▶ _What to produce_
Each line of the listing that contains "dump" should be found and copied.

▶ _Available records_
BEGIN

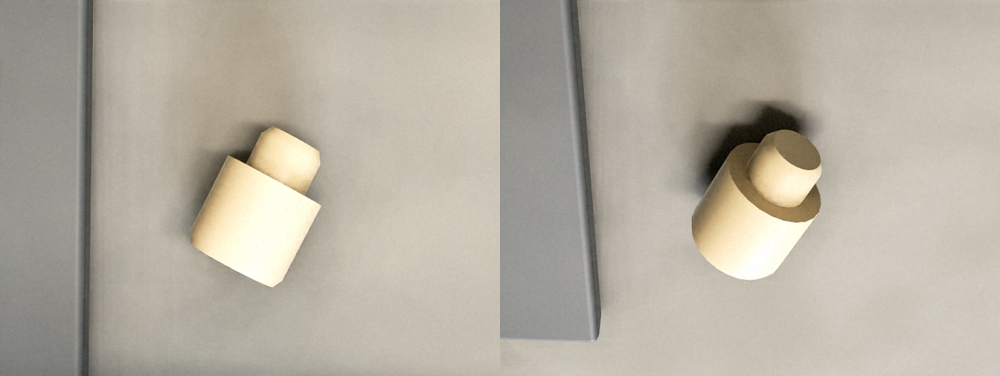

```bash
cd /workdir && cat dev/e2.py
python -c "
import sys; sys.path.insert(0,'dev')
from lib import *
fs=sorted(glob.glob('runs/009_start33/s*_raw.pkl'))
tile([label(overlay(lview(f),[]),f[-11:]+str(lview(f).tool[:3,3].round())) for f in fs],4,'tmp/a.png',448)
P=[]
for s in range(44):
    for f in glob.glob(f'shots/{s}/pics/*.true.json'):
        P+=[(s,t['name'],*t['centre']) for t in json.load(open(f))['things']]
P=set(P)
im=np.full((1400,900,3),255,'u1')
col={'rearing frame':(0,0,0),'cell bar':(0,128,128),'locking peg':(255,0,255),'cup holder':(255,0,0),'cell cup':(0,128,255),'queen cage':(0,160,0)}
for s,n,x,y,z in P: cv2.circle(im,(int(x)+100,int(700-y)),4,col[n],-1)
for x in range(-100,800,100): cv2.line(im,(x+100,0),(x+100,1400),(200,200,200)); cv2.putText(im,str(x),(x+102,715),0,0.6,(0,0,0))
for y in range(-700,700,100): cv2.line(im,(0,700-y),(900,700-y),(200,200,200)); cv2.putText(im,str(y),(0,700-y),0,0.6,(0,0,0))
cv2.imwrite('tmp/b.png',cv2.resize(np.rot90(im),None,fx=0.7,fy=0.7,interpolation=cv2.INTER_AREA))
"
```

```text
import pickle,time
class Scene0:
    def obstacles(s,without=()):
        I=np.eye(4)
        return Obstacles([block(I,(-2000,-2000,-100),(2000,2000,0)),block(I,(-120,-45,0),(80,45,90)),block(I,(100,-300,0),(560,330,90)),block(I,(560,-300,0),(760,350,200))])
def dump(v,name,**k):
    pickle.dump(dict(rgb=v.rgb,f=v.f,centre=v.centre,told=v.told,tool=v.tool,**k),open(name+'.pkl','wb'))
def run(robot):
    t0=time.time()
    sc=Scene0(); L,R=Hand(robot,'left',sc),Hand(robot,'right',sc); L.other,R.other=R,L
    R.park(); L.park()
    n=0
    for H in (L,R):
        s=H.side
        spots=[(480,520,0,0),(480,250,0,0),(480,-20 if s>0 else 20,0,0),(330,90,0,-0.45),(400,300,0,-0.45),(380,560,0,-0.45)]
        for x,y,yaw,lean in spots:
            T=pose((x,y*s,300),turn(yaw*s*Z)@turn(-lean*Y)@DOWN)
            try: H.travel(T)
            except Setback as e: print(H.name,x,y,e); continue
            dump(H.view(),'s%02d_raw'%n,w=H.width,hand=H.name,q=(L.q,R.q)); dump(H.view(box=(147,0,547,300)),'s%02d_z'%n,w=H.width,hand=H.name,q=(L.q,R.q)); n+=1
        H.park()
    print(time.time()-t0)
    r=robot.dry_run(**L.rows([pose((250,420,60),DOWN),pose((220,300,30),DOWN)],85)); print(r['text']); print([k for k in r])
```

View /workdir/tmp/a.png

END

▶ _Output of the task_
def dump(v,name,**k):
    pickle.dump(dict(rgb=v.rgb,f=v.f,centre=v.centre,told=v.told,tool=v.tool,**k),open(name+'.pkl','wb'))
            dump(H.view(),'s%02d_raw'%n,w=H.width,hand=H.name,q=(L.q,R.q)); dump(H.view(box=(147,0,547,300)),'s%02d_z'%n,w=H.width,hand=H.name,q=(L.q,R.q)); n+=1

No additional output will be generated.